SOLD
Origin: Austrian/German
Period: Late Eighteenth / Early Nineteenth Century
Provenance: Unknown
Date: c.1790-1810
Width: 4.5 inches
Height: 7 inches
(6” x 8.25” in Frames)
The delicately proportioned Georgian period reverse glass paint and foil pictures in their original ebonised frames depicting two colourful birds amongst flowers and foliage survive from the turn of the eighteenth century in the Austrian Empire.
The pictures do have some areas of small flaking and loss to the foil which is so common on early reverse glass but the majority, probably 80% remains in good condition. The frames are original and have been strengthened at some stage with small patches of webbed tape to the reverse. Also verso, we discovered that there is some very old printed text backing, which is in the German/Austrian tongue.

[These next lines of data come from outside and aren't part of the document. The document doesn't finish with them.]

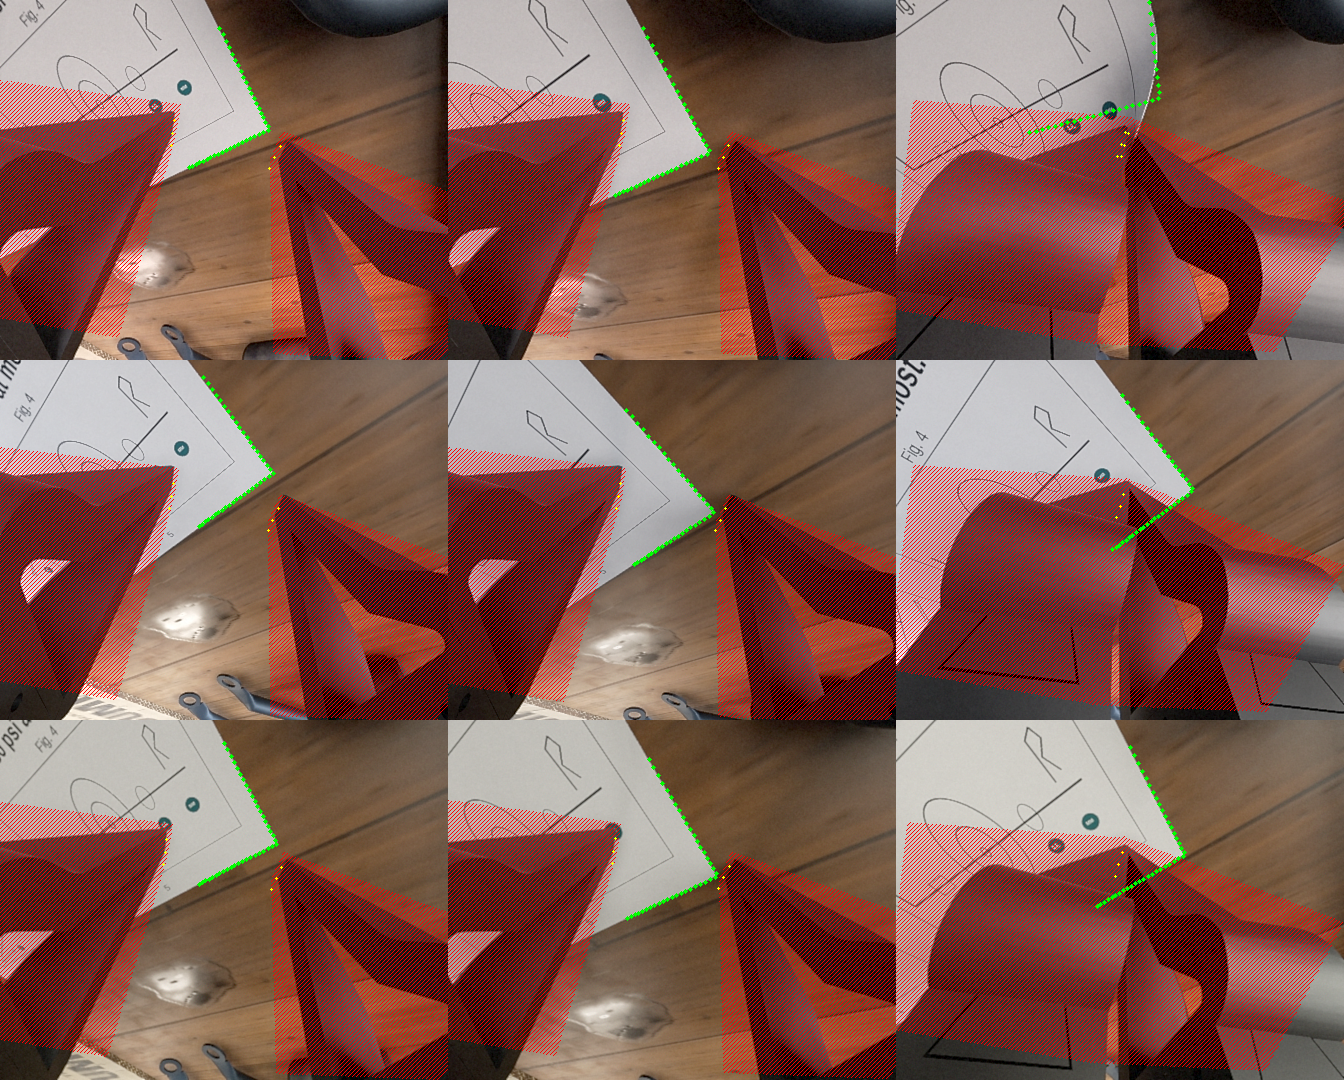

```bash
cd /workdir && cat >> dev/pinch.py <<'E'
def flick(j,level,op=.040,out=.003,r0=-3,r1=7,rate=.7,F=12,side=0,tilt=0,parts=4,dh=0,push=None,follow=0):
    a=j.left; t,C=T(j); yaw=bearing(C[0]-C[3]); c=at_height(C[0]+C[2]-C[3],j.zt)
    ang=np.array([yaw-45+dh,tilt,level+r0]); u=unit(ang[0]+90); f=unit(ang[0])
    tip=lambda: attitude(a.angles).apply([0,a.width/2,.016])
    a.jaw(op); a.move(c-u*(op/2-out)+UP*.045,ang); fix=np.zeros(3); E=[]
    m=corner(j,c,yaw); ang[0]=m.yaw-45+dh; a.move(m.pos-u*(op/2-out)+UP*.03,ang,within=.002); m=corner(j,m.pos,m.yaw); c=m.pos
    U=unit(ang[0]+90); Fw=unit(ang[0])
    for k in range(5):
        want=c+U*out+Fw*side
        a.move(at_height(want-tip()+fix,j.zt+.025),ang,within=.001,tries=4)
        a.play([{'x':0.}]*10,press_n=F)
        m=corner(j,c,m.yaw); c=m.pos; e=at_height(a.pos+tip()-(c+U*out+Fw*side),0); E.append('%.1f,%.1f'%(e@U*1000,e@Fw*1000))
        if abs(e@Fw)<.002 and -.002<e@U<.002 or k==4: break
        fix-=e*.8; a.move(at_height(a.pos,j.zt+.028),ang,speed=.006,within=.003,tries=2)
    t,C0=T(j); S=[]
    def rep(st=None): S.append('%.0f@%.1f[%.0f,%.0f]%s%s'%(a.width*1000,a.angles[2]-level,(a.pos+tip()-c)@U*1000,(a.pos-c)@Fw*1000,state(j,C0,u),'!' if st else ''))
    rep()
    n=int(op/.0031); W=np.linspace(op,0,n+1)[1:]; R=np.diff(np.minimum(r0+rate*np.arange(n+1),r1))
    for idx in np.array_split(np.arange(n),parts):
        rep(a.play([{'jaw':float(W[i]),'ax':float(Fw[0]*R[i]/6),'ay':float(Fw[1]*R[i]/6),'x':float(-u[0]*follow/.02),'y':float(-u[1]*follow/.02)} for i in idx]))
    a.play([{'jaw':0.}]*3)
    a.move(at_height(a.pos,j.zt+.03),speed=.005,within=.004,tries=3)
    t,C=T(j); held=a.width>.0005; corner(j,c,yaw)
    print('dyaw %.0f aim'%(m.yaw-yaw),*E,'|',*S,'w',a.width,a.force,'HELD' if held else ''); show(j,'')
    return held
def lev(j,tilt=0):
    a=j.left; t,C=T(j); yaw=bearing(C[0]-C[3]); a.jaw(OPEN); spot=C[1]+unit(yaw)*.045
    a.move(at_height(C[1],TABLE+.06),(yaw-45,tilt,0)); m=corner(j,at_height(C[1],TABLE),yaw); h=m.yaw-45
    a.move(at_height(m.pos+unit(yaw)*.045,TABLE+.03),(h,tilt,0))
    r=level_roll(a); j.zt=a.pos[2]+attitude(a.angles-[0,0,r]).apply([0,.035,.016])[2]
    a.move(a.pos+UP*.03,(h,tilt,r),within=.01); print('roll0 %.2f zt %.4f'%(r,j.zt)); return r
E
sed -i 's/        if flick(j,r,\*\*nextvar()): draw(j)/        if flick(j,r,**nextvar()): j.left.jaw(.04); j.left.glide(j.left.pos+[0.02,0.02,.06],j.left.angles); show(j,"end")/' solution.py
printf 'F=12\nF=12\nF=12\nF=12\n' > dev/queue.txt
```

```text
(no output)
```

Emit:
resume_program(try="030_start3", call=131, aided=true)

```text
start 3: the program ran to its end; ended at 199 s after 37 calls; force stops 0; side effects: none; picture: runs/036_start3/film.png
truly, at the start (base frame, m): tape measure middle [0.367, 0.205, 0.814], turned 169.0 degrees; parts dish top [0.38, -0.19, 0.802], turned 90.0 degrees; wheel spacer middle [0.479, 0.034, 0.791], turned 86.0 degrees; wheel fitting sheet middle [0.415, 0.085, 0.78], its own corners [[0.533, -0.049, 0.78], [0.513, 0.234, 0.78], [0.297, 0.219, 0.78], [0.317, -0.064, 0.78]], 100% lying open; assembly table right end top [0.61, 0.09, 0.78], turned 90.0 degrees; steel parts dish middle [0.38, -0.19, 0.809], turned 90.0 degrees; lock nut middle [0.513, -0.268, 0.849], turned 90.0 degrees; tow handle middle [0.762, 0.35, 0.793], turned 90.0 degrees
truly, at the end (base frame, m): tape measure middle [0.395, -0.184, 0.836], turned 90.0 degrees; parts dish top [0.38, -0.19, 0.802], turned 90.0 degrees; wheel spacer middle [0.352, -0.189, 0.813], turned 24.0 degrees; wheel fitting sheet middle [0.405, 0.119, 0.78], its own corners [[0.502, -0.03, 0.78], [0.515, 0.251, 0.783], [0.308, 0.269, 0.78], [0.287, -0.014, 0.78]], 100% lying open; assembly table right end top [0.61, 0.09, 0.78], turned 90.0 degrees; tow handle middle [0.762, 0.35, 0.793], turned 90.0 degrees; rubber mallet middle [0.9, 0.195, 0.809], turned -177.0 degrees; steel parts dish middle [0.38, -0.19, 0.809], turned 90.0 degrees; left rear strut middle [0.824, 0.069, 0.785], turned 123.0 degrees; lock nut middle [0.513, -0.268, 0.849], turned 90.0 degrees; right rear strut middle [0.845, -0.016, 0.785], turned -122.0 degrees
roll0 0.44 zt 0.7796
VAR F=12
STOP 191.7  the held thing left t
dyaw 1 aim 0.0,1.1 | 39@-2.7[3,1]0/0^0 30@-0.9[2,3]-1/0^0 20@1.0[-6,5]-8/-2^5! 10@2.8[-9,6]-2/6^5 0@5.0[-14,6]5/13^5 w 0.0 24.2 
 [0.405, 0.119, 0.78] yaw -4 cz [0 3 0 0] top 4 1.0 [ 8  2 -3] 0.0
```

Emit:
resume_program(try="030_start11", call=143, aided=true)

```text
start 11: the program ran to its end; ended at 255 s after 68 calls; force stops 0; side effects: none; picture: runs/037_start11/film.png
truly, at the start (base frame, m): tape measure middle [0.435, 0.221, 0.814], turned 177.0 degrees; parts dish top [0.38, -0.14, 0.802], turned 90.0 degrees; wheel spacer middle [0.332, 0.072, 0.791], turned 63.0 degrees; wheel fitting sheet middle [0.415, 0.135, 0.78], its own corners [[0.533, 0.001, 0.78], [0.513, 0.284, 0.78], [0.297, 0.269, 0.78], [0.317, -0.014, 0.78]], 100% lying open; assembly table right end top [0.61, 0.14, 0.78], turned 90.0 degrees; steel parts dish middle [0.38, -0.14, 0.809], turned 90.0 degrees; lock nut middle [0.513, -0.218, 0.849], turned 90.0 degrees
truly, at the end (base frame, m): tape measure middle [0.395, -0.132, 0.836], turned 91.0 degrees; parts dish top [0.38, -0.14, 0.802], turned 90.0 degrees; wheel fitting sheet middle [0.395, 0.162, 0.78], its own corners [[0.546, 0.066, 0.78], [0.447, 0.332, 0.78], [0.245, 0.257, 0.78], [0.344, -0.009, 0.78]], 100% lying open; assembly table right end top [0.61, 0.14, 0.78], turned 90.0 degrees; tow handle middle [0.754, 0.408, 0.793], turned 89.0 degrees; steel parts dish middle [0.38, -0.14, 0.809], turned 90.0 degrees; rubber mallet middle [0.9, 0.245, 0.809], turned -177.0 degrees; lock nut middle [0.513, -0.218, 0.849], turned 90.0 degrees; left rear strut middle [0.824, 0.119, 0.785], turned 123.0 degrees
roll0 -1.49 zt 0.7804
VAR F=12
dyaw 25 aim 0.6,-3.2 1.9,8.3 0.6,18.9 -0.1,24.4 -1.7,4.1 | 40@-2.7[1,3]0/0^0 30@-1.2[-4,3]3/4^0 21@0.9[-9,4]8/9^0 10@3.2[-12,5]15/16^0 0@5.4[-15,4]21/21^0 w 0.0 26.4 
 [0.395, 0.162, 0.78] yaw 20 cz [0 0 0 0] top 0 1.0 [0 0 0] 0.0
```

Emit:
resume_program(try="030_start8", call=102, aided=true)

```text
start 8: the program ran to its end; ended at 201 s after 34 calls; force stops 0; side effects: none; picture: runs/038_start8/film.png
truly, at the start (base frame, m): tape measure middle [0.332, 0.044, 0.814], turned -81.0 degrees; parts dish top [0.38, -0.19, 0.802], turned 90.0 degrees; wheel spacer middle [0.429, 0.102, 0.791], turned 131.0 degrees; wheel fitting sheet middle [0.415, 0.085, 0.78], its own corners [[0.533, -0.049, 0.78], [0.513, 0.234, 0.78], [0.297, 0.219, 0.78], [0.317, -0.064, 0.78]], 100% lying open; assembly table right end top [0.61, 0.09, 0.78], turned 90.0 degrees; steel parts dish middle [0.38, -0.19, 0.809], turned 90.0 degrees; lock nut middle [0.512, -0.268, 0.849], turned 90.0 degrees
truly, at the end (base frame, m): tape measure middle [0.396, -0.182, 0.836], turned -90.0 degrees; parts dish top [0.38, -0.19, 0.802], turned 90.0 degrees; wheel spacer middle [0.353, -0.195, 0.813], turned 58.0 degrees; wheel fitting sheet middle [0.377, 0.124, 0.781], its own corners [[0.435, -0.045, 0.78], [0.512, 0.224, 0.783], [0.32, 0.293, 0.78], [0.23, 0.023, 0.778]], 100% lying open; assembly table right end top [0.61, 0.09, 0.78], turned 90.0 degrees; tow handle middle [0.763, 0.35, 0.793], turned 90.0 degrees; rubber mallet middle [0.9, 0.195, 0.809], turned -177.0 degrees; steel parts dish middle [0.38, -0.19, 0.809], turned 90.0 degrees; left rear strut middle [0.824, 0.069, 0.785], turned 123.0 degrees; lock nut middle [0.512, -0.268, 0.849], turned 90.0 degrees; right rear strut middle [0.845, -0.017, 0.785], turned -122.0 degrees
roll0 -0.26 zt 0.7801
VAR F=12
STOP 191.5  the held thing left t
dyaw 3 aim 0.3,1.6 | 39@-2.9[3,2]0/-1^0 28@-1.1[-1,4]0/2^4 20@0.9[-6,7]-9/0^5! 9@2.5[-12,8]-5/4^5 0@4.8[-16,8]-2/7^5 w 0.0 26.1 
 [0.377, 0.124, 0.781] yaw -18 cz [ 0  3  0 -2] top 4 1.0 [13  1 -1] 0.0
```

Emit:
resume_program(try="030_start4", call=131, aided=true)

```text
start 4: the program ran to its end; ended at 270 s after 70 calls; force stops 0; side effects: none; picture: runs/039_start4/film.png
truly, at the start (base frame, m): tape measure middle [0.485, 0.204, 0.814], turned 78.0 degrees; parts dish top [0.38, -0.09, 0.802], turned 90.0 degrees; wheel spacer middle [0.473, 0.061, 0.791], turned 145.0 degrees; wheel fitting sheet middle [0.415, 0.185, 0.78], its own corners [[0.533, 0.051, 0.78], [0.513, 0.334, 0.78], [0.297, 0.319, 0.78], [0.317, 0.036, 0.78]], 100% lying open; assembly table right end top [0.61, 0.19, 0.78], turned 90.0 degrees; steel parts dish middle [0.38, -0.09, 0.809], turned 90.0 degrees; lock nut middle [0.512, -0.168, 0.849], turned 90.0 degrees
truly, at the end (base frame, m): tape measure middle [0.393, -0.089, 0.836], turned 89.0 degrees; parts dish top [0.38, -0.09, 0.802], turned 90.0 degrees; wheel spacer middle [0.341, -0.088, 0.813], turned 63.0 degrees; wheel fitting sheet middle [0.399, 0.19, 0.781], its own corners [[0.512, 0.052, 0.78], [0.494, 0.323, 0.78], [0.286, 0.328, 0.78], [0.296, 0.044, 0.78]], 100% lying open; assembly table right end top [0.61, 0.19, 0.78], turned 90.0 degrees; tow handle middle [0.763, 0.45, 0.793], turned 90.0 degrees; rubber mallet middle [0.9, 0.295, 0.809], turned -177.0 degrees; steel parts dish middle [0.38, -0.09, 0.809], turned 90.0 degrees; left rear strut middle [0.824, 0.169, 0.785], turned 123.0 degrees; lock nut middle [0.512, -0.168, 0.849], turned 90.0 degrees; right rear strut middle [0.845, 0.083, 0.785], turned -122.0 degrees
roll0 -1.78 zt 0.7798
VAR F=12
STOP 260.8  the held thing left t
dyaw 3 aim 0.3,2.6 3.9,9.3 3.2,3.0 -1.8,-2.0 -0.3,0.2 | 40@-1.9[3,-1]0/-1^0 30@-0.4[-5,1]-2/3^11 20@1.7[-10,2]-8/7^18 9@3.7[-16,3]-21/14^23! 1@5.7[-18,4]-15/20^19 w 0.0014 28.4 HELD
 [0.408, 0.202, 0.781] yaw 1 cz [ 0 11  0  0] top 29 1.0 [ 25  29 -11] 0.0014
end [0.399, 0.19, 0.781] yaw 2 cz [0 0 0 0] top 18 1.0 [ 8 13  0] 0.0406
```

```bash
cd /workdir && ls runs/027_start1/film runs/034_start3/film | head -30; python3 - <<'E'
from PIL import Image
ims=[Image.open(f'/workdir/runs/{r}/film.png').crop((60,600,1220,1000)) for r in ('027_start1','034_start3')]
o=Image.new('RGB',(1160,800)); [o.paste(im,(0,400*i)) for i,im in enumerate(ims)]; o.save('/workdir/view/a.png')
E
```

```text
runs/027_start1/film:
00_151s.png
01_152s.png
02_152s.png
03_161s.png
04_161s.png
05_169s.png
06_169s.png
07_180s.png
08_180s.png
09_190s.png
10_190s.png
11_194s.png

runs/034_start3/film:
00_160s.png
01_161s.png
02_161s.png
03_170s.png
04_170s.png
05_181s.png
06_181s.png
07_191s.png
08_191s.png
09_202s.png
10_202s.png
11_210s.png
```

The process of reverse glass painting originated in sixteenth-century Germany, initially as a means for reproducing prints and other well-known religious images for display in upper-class homes. By the eighteenth century, reverse-glass paintings were produced and distributed on a wider scale. From Augsburg, the craft spread through the Black and Bavarian Forests, then to Silesia, Bohemia, and to the Austrian village of Sandl. This pair would have been crafted in one of these areas. There were nearly twenty workshops producing reverse-glass paintings in Sandl alone by the third quarter of the nineteenth century.
Folksy, early, scarce…and beautifully bohemian.